The country has maintained a stable liberal democratic political system under its Constitution, the world's tenth oldest, since Federation in 1901. Australia is the world's sixth oldest continuous democracy and largely operates as a two-party system in which voting is compulsory.[1][2] The Economist Intelligence Unit rated Australia a "full democracy" in 2022.[3][needs update]
Like other Westminster-style systems of government, Australia's federal system of government consists of three branches: the legislative (Parliament), the executive (the prime minister, the cabinet, other ministers, and government departments), and the judicature (the High Court of Australia and other federal courts). The Australian government consists of the party or coalition that had majority support in the lower house and exercises both executive (as ministers) and legislative (through control of the House) power.
The federal Parliament (as defined in section 1 of the Constitution) comprises the monarch and is bicameral (has two chambers): the House of Representatives (lower house) and Senate (upper house).[4] The House of Representatives has 151 members, each representing an individual electoral district of about 165,000 people.[5] The Senate has 76 members: twelve from each of the six states and two each from Australia's internal territories, the Australian Capital Territory and Northern Territory.
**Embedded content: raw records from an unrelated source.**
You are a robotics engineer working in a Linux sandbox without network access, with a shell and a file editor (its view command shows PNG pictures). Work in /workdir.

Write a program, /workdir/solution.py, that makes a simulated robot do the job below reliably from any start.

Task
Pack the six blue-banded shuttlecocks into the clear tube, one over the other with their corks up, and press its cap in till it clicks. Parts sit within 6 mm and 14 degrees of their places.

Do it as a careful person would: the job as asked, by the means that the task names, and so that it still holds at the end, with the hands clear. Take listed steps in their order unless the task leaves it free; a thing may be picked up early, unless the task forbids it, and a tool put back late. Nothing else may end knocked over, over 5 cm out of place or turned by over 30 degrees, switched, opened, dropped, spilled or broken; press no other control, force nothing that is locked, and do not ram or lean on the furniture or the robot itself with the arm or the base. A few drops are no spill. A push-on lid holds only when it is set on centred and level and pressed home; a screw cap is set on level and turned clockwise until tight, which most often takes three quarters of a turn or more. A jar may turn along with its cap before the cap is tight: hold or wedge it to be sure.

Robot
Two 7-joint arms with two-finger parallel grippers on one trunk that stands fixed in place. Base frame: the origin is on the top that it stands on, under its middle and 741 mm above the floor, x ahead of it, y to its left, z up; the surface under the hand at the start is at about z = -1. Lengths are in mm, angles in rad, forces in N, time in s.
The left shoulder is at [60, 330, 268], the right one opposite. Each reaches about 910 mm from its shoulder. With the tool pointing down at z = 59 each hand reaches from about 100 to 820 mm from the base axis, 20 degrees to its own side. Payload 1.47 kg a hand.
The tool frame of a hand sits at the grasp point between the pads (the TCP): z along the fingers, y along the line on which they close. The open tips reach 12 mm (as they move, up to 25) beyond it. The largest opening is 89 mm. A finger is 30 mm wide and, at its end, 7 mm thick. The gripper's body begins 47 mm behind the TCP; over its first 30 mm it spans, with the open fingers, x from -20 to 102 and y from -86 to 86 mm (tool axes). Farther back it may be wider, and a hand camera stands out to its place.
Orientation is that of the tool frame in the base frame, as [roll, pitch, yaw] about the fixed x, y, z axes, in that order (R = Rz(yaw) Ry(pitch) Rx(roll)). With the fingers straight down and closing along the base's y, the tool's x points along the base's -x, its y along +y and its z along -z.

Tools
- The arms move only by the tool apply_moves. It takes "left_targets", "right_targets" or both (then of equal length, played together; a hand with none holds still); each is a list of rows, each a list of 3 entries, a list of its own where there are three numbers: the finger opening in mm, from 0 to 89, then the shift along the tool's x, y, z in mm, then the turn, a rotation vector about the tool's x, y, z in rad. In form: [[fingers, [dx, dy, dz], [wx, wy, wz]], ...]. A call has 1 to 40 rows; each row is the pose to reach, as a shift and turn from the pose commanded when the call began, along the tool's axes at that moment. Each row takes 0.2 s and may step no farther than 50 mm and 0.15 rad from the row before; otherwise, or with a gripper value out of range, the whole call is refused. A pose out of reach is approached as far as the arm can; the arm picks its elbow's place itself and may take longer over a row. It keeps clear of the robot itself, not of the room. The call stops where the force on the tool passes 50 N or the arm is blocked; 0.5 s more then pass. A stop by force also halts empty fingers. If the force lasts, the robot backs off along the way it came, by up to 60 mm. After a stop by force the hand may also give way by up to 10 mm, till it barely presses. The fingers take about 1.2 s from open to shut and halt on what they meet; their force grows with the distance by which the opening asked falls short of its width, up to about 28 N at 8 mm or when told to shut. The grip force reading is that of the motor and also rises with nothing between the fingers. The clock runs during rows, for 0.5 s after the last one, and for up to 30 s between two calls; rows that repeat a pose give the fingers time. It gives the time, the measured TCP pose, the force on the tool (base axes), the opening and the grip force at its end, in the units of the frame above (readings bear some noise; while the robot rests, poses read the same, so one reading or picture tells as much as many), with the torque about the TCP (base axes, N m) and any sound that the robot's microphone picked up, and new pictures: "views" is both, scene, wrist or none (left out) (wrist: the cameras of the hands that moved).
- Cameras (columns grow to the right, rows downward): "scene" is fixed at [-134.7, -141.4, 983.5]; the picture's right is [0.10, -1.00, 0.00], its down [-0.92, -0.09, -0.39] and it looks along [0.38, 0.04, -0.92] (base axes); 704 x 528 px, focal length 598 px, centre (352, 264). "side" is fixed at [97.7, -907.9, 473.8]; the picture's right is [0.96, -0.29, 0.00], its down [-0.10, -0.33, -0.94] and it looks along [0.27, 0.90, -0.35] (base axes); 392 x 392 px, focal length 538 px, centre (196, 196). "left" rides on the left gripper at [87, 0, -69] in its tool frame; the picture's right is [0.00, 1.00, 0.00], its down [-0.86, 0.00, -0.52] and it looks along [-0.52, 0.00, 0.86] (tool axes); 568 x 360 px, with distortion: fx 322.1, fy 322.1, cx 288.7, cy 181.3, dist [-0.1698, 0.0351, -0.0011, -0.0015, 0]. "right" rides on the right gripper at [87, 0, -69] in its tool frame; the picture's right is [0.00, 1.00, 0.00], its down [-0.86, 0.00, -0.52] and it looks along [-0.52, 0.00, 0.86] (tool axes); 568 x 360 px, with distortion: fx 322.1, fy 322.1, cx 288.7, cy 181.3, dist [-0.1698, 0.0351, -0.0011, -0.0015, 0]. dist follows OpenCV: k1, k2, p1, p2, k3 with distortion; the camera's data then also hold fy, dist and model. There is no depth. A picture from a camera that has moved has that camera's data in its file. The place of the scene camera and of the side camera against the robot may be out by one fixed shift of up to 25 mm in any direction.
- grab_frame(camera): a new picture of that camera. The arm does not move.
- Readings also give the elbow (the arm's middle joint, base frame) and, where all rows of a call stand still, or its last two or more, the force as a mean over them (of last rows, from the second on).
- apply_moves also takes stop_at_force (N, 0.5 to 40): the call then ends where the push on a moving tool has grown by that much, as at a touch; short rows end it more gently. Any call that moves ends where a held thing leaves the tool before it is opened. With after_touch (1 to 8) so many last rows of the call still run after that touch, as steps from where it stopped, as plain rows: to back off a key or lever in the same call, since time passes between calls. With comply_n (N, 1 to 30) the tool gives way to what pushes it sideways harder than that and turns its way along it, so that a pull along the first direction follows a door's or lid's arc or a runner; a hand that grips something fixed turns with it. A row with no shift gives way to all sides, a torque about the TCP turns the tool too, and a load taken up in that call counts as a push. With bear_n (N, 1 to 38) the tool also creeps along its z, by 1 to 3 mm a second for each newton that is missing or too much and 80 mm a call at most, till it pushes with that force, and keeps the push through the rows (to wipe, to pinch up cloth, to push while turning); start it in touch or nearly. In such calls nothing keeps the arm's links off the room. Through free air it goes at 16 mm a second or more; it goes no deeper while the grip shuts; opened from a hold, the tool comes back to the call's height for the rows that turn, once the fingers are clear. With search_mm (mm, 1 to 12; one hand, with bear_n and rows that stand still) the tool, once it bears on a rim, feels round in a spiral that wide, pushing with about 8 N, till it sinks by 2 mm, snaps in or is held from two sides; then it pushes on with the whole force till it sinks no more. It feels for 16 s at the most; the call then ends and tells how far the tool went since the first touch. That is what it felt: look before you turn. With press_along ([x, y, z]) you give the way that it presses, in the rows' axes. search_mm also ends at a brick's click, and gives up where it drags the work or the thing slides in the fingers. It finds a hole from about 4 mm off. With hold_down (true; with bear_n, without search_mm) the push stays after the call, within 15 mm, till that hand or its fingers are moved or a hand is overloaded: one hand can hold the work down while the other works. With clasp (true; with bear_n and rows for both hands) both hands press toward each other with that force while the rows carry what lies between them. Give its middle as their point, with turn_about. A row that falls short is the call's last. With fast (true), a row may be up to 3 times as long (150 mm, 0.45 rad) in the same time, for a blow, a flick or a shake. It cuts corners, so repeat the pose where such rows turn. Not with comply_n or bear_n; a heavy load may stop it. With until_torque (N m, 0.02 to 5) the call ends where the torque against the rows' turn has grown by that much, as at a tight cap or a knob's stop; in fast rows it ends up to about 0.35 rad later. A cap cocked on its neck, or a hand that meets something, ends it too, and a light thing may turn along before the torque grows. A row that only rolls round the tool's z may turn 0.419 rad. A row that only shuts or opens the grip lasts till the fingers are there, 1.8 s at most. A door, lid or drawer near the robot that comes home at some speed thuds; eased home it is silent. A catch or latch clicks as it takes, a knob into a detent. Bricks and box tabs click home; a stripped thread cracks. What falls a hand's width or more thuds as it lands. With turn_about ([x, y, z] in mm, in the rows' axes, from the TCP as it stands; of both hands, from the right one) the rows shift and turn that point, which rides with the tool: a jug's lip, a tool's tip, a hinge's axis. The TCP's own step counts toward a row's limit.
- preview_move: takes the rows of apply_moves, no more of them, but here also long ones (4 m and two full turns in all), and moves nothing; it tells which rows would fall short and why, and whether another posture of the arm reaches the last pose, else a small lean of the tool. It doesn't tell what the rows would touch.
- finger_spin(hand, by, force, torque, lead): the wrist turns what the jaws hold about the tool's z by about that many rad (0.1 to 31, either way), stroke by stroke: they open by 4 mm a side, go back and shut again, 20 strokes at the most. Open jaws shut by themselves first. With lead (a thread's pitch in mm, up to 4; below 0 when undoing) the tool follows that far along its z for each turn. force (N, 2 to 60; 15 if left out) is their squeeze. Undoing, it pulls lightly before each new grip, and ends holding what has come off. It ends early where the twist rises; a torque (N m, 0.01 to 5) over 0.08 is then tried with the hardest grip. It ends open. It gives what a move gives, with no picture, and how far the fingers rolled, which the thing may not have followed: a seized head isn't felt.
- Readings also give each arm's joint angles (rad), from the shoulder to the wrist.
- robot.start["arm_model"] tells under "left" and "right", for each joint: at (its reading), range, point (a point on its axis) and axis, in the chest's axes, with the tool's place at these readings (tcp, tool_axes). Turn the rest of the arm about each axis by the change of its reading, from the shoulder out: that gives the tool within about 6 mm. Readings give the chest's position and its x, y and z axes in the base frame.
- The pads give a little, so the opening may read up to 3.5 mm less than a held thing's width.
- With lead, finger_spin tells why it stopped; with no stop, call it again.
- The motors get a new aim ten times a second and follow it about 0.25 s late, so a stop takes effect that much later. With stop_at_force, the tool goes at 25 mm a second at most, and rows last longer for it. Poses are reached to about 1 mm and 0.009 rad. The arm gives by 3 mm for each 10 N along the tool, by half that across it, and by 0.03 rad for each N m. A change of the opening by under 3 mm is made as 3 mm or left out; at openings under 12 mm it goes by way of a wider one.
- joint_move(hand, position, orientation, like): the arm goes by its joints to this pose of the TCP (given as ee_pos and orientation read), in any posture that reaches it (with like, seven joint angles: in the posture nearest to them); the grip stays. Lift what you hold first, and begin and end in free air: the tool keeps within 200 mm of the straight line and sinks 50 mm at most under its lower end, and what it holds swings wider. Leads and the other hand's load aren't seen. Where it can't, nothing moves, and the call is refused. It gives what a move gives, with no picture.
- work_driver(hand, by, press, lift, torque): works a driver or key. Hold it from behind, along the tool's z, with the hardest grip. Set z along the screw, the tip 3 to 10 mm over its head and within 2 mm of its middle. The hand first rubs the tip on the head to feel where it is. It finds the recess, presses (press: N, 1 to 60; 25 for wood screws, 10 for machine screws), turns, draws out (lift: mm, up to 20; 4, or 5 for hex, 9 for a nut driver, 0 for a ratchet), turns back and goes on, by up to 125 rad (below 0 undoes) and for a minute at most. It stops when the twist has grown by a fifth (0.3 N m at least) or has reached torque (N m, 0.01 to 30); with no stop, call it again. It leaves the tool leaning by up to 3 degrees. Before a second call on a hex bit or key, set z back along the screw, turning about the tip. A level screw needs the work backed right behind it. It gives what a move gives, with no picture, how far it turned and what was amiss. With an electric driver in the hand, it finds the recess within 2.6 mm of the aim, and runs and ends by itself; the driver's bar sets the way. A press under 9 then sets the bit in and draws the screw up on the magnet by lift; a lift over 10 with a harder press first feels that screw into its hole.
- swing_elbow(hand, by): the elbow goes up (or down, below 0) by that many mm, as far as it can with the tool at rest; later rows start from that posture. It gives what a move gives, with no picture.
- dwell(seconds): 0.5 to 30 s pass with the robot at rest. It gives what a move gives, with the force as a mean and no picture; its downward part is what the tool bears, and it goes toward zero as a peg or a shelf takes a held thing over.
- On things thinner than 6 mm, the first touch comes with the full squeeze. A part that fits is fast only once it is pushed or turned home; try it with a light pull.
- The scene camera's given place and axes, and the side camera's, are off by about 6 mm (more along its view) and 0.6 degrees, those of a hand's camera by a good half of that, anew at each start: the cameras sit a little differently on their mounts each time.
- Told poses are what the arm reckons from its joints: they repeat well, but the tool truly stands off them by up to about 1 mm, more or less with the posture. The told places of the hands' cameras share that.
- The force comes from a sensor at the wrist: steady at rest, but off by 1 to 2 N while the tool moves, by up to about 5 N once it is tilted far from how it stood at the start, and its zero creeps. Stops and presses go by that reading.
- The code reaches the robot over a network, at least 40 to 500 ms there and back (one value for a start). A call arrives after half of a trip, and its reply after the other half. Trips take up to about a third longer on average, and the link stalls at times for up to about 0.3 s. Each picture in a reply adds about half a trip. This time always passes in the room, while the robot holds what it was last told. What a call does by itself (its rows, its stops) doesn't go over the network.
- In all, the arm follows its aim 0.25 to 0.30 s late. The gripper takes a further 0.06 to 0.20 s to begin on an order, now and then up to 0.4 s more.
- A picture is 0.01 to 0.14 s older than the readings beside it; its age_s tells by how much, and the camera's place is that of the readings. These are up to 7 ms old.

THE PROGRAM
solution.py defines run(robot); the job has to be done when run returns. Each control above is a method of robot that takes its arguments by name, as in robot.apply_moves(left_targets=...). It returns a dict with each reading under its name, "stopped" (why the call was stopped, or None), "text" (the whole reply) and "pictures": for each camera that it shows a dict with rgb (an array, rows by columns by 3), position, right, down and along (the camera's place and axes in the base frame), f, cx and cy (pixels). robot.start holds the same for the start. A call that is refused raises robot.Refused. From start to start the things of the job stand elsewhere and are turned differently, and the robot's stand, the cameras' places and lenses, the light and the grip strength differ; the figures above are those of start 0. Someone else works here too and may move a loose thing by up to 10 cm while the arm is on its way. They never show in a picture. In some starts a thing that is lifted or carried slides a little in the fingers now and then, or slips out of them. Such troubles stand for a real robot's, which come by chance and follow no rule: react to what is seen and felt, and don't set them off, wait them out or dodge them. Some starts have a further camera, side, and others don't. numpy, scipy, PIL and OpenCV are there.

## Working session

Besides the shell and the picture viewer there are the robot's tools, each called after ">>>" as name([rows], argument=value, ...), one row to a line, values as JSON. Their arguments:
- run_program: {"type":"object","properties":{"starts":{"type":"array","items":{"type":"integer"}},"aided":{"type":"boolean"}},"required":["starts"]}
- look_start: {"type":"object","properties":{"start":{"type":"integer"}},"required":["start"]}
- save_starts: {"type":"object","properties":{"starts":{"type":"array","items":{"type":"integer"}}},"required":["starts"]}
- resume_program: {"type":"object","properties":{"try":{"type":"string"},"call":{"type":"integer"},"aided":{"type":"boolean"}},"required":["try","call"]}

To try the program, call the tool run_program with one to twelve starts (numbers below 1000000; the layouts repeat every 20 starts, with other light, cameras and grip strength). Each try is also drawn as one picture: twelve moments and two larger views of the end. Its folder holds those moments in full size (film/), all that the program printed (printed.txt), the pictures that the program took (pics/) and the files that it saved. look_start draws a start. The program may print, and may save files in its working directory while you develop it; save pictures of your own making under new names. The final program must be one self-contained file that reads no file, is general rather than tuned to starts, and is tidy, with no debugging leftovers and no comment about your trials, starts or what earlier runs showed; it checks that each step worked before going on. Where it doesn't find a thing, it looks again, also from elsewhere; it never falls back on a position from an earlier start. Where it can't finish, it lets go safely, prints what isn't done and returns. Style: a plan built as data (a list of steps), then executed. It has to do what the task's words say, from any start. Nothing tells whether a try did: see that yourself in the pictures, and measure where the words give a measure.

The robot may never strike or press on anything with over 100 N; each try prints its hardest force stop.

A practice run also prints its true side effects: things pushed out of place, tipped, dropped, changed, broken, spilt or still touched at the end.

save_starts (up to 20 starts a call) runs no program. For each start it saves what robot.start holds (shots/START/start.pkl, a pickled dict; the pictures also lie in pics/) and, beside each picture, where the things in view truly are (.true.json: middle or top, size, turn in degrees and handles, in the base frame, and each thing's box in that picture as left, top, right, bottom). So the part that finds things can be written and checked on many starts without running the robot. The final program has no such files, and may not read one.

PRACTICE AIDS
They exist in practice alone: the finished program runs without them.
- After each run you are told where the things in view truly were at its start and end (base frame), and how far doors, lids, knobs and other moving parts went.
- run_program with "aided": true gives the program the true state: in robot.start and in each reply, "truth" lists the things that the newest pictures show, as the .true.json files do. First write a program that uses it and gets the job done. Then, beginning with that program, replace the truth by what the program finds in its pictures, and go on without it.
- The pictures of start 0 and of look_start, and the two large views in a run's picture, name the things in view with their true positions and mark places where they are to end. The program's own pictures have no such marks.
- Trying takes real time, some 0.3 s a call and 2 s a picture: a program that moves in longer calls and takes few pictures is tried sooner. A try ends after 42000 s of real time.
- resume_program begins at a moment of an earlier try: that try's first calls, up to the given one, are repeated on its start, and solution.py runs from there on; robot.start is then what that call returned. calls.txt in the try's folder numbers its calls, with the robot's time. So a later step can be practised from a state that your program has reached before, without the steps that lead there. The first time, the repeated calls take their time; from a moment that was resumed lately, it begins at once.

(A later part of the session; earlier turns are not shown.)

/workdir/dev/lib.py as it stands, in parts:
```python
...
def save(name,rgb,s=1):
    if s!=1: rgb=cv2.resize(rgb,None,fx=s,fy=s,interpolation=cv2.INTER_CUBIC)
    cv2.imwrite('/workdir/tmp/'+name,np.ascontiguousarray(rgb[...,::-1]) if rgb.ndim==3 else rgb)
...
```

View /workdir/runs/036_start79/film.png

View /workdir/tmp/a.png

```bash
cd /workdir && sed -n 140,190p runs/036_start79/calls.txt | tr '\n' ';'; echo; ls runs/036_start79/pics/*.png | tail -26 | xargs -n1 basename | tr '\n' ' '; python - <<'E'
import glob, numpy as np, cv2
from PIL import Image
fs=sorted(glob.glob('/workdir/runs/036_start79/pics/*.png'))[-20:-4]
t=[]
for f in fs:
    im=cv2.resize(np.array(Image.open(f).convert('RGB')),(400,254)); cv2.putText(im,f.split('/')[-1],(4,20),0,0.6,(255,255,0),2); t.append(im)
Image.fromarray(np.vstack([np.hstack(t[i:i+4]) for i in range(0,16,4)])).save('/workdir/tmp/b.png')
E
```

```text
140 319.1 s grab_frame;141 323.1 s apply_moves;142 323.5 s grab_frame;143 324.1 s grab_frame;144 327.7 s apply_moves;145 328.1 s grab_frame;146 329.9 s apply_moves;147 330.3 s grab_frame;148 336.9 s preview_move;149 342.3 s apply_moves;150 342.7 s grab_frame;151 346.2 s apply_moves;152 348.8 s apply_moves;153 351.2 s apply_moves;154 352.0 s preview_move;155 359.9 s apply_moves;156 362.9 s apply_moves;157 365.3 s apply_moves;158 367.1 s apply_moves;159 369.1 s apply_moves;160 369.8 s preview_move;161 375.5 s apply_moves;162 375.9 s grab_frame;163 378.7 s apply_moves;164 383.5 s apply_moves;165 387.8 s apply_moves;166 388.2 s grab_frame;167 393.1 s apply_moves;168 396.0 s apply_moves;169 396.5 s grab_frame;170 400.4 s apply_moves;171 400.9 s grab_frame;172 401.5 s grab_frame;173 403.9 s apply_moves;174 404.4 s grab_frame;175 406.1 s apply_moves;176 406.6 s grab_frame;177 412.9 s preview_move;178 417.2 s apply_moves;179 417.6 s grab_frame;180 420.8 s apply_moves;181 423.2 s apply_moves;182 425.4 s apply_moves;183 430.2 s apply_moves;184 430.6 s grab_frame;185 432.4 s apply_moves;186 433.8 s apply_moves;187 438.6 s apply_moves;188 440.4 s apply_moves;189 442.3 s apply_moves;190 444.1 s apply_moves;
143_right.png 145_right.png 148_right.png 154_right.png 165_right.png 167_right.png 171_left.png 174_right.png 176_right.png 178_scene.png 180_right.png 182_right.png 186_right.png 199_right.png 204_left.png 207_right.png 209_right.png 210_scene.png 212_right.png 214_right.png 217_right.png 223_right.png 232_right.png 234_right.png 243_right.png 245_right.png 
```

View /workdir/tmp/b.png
Separation of powers is the principle the power of state should be shared between multiple bodies, in order to avoid the concentration of power in one entity.[6] The legislature proposes and debates laws that the executive then administers, and the judicial arbitrates cases arising from the administration of laws and common law. However, in accordance with Westminster system, there is no strict separation between the executive and legislative branches, with ministers required to also be members of the legislature.[7][8] Only the High Court can deem if a law is constitutional or not.[6]
The Australian system of government combines elements derived from the political systems of the United Kingdom (fused executive, constitutional monarchy) and the United States (federalism, written constitution, strong bicameralism), along with distinctive local features, and has therefore been characterised as a "Washminster mutation".[9][10][11]
Under the Westminster system of government which Australia has inherited from the United Kingdom ... there is no similar strict separation between legislative and executive power. On the contrary, the executive is integrated into the legislature by the requirement that the ministers responsible for the departments of government must be Members of Parliament accountable to it through such mechanisms as question time.